Sometimes we even inspire ourselves. Case in point, our previous Catch of the Day got our synapses firing–wouldn’t it be cool if we could find something out there in the market for each and every one of the builders who have graced the pages of the Fretboard Journal? We think so. Honestly, it’s not going to be easy. The luthiers we’ve profiled build highly coveted instruments, they don’t build many, their waiting lists are long and the folks who have their instruments, by and large, don’t want to part with them. Still, you have to try, right? It’s not like nobody’s ever sold a beloved guitar…
Working our way backwards, chronologically (a methodology that might not last long), we got lucky, straight out the gate, and found a most interesting electric-acoustic archtop from Ken Parker available from our friends over at Retrofret. (Ken was featured in issues 38 & 39–our first two-part interview.) The guitar’s an older example (from 1991), fascinating in the way it seems to point the way toward the instruments Ken’s building today, from the shape of the soundholes, already scooting toward the guitar’s edges, to the ergonomic considerations in the neck joint, with it’s offset, cut away heel.

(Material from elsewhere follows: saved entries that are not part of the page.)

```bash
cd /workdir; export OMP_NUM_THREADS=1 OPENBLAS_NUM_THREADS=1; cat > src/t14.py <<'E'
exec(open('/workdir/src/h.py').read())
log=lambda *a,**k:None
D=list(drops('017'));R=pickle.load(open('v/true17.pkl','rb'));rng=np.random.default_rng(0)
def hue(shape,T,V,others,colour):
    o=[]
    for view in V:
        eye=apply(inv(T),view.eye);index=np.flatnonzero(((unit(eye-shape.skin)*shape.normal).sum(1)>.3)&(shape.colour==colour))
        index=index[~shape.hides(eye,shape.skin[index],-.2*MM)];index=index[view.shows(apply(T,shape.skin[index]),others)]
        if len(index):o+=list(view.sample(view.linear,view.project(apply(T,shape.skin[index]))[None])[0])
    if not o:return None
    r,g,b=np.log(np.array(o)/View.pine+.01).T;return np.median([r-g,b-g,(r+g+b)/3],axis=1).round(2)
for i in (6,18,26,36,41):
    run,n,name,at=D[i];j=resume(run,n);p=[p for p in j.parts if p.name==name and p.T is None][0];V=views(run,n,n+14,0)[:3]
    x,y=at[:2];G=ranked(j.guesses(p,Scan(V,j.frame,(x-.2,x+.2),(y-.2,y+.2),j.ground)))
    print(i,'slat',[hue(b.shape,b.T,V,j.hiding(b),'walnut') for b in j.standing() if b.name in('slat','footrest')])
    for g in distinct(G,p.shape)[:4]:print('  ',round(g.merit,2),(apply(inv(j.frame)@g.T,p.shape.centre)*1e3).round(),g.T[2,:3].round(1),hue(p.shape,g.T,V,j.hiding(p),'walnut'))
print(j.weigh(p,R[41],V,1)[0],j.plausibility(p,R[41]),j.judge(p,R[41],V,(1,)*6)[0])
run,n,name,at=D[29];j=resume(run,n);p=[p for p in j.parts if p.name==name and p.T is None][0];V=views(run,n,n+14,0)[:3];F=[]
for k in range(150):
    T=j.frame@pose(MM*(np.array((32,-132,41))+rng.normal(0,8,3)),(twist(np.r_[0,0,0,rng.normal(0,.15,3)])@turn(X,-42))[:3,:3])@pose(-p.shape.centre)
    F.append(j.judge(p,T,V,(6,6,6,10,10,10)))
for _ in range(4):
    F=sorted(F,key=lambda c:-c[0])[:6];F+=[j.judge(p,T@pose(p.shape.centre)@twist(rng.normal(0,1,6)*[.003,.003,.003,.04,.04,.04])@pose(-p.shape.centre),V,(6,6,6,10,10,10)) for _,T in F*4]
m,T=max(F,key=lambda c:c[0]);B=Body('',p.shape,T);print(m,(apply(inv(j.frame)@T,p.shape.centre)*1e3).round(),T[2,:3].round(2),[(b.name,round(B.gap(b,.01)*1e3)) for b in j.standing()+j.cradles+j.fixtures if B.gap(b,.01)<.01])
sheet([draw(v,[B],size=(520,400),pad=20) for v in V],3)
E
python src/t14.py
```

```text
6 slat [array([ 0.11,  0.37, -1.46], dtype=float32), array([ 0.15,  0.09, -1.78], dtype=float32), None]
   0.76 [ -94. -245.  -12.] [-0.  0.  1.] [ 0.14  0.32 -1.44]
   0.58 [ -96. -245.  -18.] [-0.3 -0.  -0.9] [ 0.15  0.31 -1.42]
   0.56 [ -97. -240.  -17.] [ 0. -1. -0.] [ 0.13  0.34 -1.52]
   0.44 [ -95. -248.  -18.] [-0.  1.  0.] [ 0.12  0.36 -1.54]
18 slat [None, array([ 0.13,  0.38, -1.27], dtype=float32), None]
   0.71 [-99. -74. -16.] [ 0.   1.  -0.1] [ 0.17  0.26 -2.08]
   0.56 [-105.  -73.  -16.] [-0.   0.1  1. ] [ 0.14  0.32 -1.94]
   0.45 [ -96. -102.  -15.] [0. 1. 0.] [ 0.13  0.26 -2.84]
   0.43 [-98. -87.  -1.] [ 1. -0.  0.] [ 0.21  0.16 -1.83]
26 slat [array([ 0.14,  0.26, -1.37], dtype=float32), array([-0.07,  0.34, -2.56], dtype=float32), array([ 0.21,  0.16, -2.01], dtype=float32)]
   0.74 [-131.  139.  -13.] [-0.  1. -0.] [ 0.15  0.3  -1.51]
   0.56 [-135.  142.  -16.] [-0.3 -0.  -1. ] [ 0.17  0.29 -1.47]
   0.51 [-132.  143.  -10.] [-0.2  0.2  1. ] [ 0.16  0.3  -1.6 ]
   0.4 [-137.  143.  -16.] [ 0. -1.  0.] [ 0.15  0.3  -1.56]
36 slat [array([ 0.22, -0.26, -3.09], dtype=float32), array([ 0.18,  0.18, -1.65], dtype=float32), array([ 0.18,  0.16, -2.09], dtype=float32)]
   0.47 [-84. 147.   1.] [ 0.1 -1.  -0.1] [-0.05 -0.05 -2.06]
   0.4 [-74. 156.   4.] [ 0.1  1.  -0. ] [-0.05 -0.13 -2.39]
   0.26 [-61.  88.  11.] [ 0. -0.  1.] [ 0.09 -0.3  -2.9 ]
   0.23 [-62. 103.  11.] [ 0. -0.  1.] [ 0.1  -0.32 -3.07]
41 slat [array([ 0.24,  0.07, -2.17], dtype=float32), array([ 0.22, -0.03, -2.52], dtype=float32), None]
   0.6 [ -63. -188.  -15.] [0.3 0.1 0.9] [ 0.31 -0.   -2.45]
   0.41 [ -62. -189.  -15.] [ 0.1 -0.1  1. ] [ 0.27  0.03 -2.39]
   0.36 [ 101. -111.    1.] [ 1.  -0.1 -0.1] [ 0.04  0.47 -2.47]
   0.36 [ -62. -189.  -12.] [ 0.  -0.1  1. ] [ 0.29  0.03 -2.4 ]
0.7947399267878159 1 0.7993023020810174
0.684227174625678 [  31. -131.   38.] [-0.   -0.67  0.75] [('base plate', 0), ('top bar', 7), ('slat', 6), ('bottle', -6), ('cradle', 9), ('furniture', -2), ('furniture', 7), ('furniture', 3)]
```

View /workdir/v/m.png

Other classic Parker elements include the “instantly recognizable” headstock and the tailpiece, not quite as elegantly engineered but with lines that are echoed in his current design.
Beyond that, this certainly is an intriguing guitar. It’s big (17” at the lower bout) but shallow (1-3/8″); it’s clearly an “electric” guitar, with a center block and a neck-mounted humbucker, but it also has a pickup in the rosewood bridge (very Parker, indeed). The guitar has a spruce top and highly-figured maple back and sides, but Ken attached a mahogany neck with a rosewood fingerboard. The scale length is 25-1/2″ and it sports a 1-3/4″ nut. The proportions seem ever-so-slightly exaggerated, with the width and length of the body set against that neck and headstock–the bridge sits conspicuously forward, and a whole lot of string spans the space from bridge to tailpiece.
Needless to say, this is an instrument we’d love to hear in person. We did check out the Gary Wittner recording that Retrofret references in the accompanying photos, but without knowing for sure that this guitar is used throughout, and given the studio setting and very electric nature of the instrument, it’s difficult to make a judgment, even if the record does sound good. Given the price tag and the quirkiness of the thing, it certainly seems like a difficult internet sale and maybe not quite a “catch,” but it is the one Ken Parker we could find at the moment, and it is in fact on the low end of prices for his archtops, so, in the spirit of the new, aforementioned initiative, here it is…
UPDATE: Retrofret recently reduced the price from $25,000 to $20,000.